Os argentinos elegerão seu presidente em 22 de outubro, atormentados por uma inflação de quase 140%, com os nervos à flor da pele com crise cambial e as contas públicas exauridas por falta de divisas, bomba que o governo que assumirá em 10 de dezembro tentará desarmar.
O favorito nas pesquisas, o ultraliberal Javier Milei, propõe diretamente dolarizar a economia. A conservadora Patricia Bullrich defende diminuir o Estado e liberar o mercado de câmbio, enquanto o peronista Sergio Massa, atual ministro da Economia, faz campanha prometendo impulsionar as exportações e o desenvolvimento com inclusão social. Todos falam de ordem fiscal.
Confira os desafios econômicos que o novo presidente enfrentará:
Inflação descomunal
A inflação, de 12,7% em setembro e 138% ao ano, é uma das mais altas do mundo. Saltou para os dois dígitos em agosto, quando o governo desvalorizou o peso em 20%.
Praticamente, não há crédito no país. Em outubro, o Banco Central elevou as taxas de juros para depósitos de 118% para 133% ao ano, para desestimular a fuga para o dólar.
Desequilíbrio cambial
Após décadas de alta inflação, os argentinos desconfiam do peso. Os controles cambiais estão em vigor desde 2019, resultando em uma série de restrições.
O dólar blue, ou paralelo, pulou de 850 pesos para 1.050 na semana passada. No final de julho, sua cotação estava pela metade. A diferença com o dólar oficial, em 365 pesos, é um abismo.
— O dólar pode seguir subindo porque não há âncora política. O mercado pensa que Bullrich ou Massa podem impor um plano de estabilização, mas o que Milei propõe é perturbador e há medo — apontou Elizabeth Bacigalupo, economista-chefe da consultoria Abeceb.
Sem reservas
Neste ano, a Argentina sofreu com uma seca histórica que atingiu o campo, o principal setor exportador. Deixou de receber por isso cerca de US$ 20 bilhões.
Esse golpe levou o Fundo Monetário Internacional (FMI) a relaxar as metas do programa creditício de US$ 44 bilhões (quase R$ 161 bilhões à época) que a Argentina realizou em 2018. Para cumprir com seus compromissos, o país recorreu a um empréstimo do Catar, aos yuanes de um swap (troca de moedas) com a China e a um empréstimo do CAF.
As reservas totais do Banco Central rondam os US$ 25 bilhões (quase R$ 127 bilhões).
— Mas as líquidas são negativas em US$ 5 bilhões (quase R$ 26 bilhões) — avaliou Bacigalupo.
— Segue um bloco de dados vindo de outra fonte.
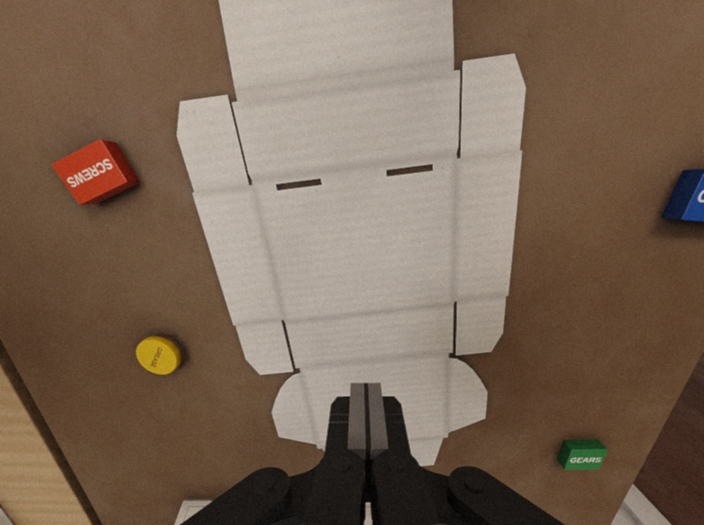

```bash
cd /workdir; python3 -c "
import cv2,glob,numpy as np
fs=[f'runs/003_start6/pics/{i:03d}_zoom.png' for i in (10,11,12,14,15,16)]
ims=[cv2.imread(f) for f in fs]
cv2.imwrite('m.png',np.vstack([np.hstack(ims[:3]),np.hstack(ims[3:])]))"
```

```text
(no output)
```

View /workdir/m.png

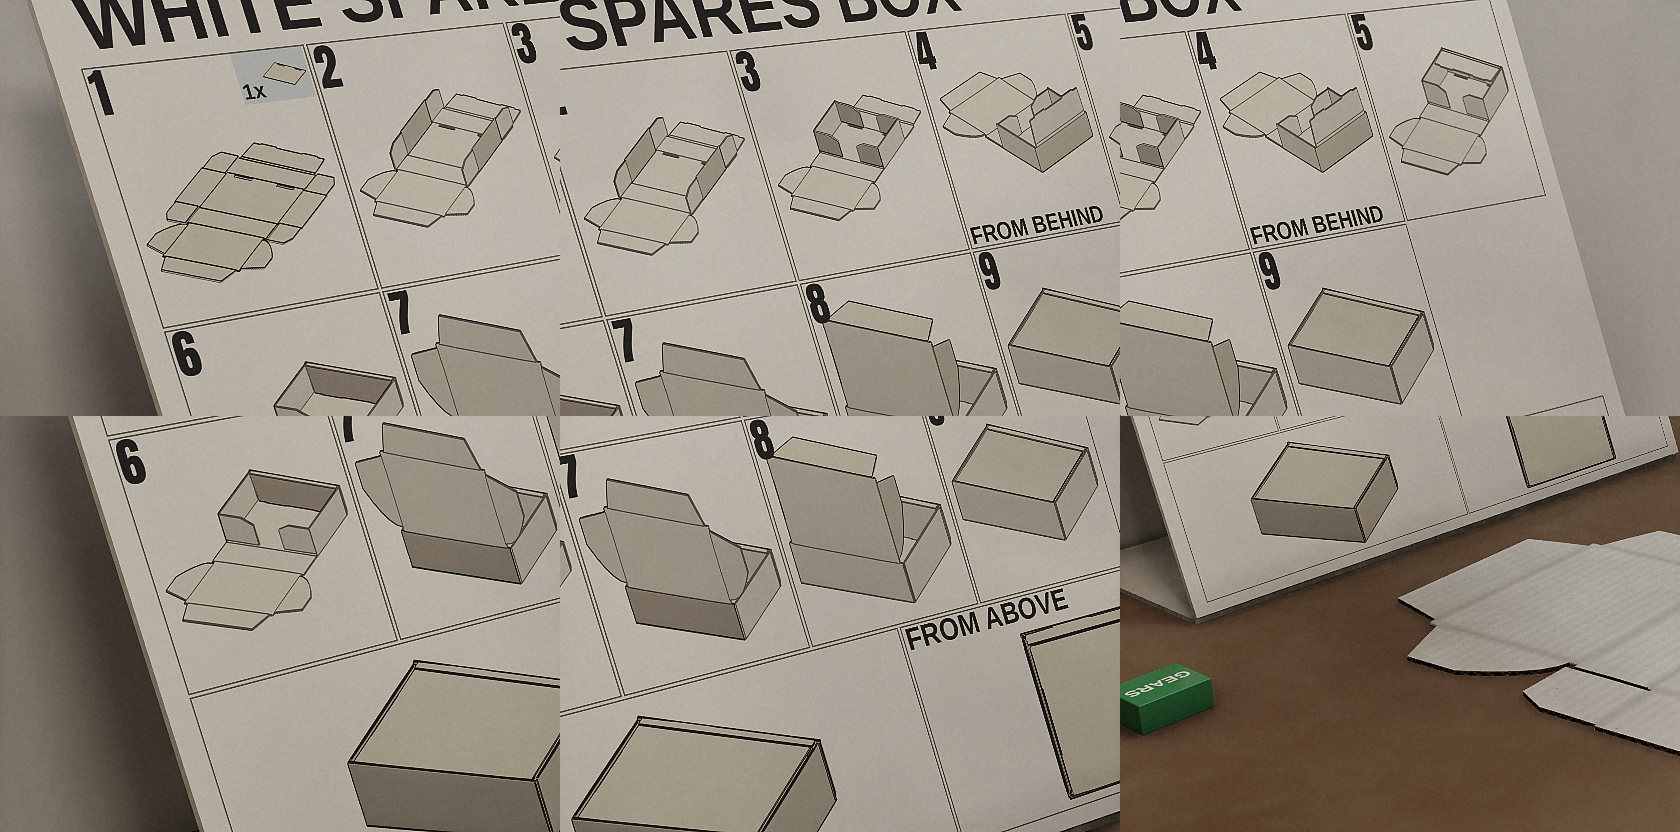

O Banco Central absorve a forte emissão monetária para financiar o déficit fiscal, com títulos de curto prazo a taxas muito altas.
— Será necessário um plano de estabilização e quem o aplicar deverá ter poder político, porque as medidas irão gerar mais inflação até que os dólares da safra entrem em abril — advertiu o economista e diretor da consultoria Equilibra, Lorenzo Sigaut Gravina.
Fragilidade social
O maior desafio será equilibrar as contas sem que aconteça grandes protestos, em um país cuja taxa de pobreza está em 40,1%, enquanto a de indigência é de 9,3%.
Milhares de pessoas recebem subsídios nas tarifas de água, gás, eletricidade e transporte, além de auxílios econômicos.
— Esses subsídios deverão ser reduzidos. Haverá um custo social elevado e tensões políticas — disse Bacigalupo.
Milei prometeu dolarizar a economia e eliminar o Banco Central como caminho para acabar com a inflação. Segundo Lorenzo Sigaut, "é impossível porque não há dólares e iria requerer uma maxidesvalorização ou financiamento externo".
— São necessários valores tão exorbitantes por dólar, cerca de 4 mil pesos por cédula, para dolarizar, que seria socialmente inviável — relatou Bacigalupo.
Energia e nova safra, uma esperança
A Bolsa de Cereais de Buenos Aires projetou que a safra de soja aumentará em 138% na colheita 2023-24, e a de milho 61%, em um contexto agroexportador de bonança.
O próximo governo economizará divisas em importação de energia, graças ao funcionamento do novo gasoduto da reserva de Vaca Muerta.
— Se aproveitarmos isso, pode aportar mais de US$ 10 bilhões (quase R$ 51 bilhões) por ano e somado à reversão da seca, a exploração de lítio e energia renováveis, chegarão dólares cruciais para as transformações da estabilização — opinou Bacigalupo.